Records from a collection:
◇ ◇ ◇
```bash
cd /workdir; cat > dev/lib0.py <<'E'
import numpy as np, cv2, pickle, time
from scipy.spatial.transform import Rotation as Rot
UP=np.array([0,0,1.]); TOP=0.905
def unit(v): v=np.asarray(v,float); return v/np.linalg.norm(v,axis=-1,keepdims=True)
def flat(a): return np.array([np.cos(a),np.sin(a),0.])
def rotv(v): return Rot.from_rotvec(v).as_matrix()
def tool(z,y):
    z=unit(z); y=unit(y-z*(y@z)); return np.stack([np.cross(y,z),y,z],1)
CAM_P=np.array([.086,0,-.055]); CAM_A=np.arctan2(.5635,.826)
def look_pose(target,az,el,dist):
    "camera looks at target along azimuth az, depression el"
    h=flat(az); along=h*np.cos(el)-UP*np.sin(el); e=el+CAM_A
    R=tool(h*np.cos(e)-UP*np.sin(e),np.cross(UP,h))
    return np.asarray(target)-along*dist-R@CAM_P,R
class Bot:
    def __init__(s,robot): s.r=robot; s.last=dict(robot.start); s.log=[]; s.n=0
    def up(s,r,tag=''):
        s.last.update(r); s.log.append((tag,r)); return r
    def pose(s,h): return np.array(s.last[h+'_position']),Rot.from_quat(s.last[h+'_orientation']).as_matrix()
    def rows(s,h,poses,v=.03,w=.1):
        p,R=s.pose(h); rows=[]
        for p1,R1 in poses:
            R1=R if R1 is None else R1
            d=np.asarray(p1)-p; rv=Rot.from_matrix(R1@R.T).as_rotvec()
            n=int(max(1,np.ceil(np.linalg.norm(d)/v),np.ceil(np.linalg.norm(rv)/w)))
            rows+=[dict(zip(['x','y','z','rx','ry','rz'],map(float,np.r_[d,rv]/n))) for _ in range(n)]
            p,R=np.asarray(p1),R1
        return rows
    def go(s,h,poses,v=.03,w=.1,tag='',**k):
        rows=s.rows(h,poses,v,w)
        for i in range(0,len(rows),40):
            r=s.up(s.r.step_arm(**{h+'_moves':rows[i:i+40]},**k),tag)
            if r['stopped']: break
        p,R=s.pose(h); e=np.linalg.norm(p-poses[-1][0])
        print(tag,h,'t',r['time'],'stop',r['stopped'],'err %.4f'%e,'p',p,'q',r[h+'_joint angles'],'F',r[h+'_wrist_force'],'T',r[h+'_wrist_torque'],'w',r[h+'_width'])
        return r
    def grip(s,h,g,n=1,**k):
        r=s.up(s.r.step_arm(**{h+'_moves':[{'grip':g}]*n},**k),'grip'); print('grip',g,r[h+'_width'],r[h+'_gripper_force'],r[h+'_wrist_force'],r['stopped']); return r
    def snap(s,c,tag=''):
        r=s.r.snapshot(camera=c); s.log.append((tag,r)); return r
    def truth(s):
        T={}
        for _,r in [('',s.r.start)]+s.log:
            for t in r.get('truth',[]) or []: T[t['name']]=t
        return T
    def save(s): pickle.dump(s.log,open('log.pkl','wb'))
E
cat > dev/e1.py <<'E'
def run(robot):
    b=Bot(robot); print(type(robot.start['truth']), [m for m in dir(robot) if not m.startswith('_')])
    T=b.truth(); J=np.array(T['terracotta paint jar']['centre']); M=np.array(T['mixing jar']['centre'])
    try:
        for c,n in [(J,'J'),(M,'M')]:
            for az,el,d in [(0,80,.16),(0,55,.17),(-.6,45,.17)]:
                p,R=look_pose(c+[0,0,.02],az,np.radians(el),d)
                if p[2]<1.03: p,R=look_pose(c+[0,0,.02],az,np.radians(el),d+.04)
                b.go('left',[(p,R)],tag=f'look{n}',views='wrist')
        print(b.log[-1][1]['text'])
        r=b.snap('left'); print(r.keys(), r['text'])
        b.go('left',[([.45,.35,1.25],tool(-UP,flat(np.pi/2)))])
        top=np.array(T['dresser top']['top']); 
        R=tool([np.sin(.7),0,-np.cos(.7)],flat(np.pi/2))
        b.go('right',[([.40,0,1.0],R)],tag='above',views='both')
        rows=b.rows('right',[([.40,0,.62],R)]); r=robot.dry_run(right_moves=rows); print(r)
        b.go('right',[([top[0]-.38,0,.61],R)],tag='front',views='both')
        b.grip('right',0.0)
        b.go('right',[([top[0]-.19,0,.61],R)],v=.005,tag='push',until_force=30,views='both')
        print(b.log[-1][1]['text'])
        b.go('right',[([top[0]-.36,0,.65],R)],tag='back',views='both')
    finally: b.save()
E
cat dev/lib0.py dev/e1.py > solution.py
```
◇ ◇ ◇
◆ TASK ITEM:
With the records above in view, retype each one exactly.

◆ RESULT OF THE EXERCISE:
```bash
cd /workdir; cat > dev/lib0.py <<'E'
import numpy as np, cv2, pickle, time
from scipy.spatial.transform import Rotation as Rot
UP=np.array([0,0,1.]); TOP=0.905
def unit(v): v=np.asarray(v,float); return v/np.linalg.norm(v,axis=-1,keepdims=True)
def flat(a): return np.array([np.cos(a),np.sin(a),0.])
def rotv(v): return Rot.from_rotvec(v).as_matrix()
def tool(z,y):
    z=unit(z); y=unit(y-z*(y@z)); return np.stack([np.cross(y,z),y,z],1)
CAM_P=np.array([.086,0,-.055]); CAM_A=np.arctan2(.5635,.826)
def look_pose(target,az,el,dist):
    "camera looks at target along azimuth az, depression el"
    h=flat(az); along=h*np.cos(el)-UP*np.sin(el); e=el+CAM_A
    R=tool(h*np.cos(e)-UP*np.sin(e),np.cross(UP,h))
    return np.asarray(target)-along*dist-R@CAM_P,R
class Bot:
    def __init__(s,robot): s.r=robot; s.last=dict(robot.start); s.log=[]; s.n=0
    def up(s,r,tag=''):
        s.last.update(r); s.log.append((tag,r)); return r
    def pose(s,h): return np.array(s.last[h+'_position']),Rot.from_quat(s.last[h+'_orientation']).as_matrix()
    def rows(s,h,poses,v=.03,w=.1):
        p,R=s.pose(h); rows=[]
        for p1,R1 in poses:
            R1=R if R1 is None else R1
            d=np.asarray(p1)-p; rv=Rot.from_matrix(R1@R.T).as_rotvec()
            n=int(max(1,np.ceil(np.linalg.norm(d)/v),np.ceil(np.linalg.norm(rv)/w)))
            rows+=[dict(zip(['x','y','z','rx','ry','rz'],map(float,np.r_[d,rv]/n))) for _ in range(n)]
            p,R=np.asarray(p1),R1
        return rows
    def go(s,h,poses,v=.03,w=.1,tag='',**k):
        rows=s.rows(h,poses,v,w)
        for i in range(0,len(rows),40):
            r=s.up(s.r.step_arm(**{h+'_moves':rows[i:i+40]},**k),tag)
            if r['stopped']: break
        p,R=s.pose(h); e=np.linalg.norm(p-poses[-1][0])
        print(tag,h,'t',r['time'],'stop',r['stopped'],'err %.4f'%e,'p',p,'q',r[h+'_joint angles'],'F',r[h+'_wrist_force'],'T',r[h+'_wrist_torque'],'w',r[h+'_width'])
        return r
    def grip(s,h,g,n=1,**k):
        r=s.up(s.r.step_arm(**{h+'_moves':[{'grip':g}]*n},**k),'grip'); print('grip',g,r[h+'_width'],r[h+'_gripper_force'],r[h+'_wrist_force'],r['stopped']); return r
    def snap(s,c,tag=''):
        r=s.r.snapshot(camera=c); s.log.append((tag,r)); return r
    def truth(s):
        T={}
        for _,r in [('',s.r.start)]+s.log:
            for t in r.get('truth',[]) or []: T[t['name']]=t
        return T
    def save(s): pickle.dump(s.log,open('log.pkl','wb'))
E
cat > dev/e1.py <<'E'
def run(robot):
    b=Bot(robot); print(type(robot.start['truth']), [m for m in dir(robot) if not m.startswith('_')])
    T=b.truth(); J=np.array(T['terracotta paint jar']['centre']); M=np.array(T['mixing jar']['centre'])
    try:
        for c,n in [(J,'J'),(M,'M')]:
            for az,el,d in [(0,80,.16),(0,55,.17),(-.6,45,.17)]:
                p,R=look_pose(c+[0,0,.02],az,np.radians(el),d)
                if p[2]<1.03: p,R=look_pose(c+[0,0,.02],az,np.radians(el),d+.04)
                b.go('left',[(p,R)],tag=f'look{n}',views='wrist')
        print(b.log[-1][1]['text'])
        r=b.snap('left'); print(r.keys(), r['text'])
        b.go('left',[([.45,.35,1.25],tool(-UP,flat(np.pi/2)))])
        top=np.array(T['dresser top']['top']); 
        R=tool([np.sin(.7),0,-np.cos(.7)],flat(np.pi/2))
        b.go('right',[([.40,0,1.0],R)],tag='above',views='both')
        rows=b.rows('right',[([.40,0,.62],R)]); r=robot.dry_run(right_moves=rows); print(r)
        b.go('right',[([top[0]-.38,0,.61],R)],tag='front',views='both')
        b.grip('right',0.0)
        b.go('right',[([top[0]-.19,0,.61],R)],v=.005,tag='push',until_force=30,views='both')
        print(b.log[-1][1]['text'])
        b.go('right',[([top[0]-.36,0,.65],R)],tag='back',views='both')
    finally: b.save()
E
cat dev/lib0.py dev/e1.py > solution.py
```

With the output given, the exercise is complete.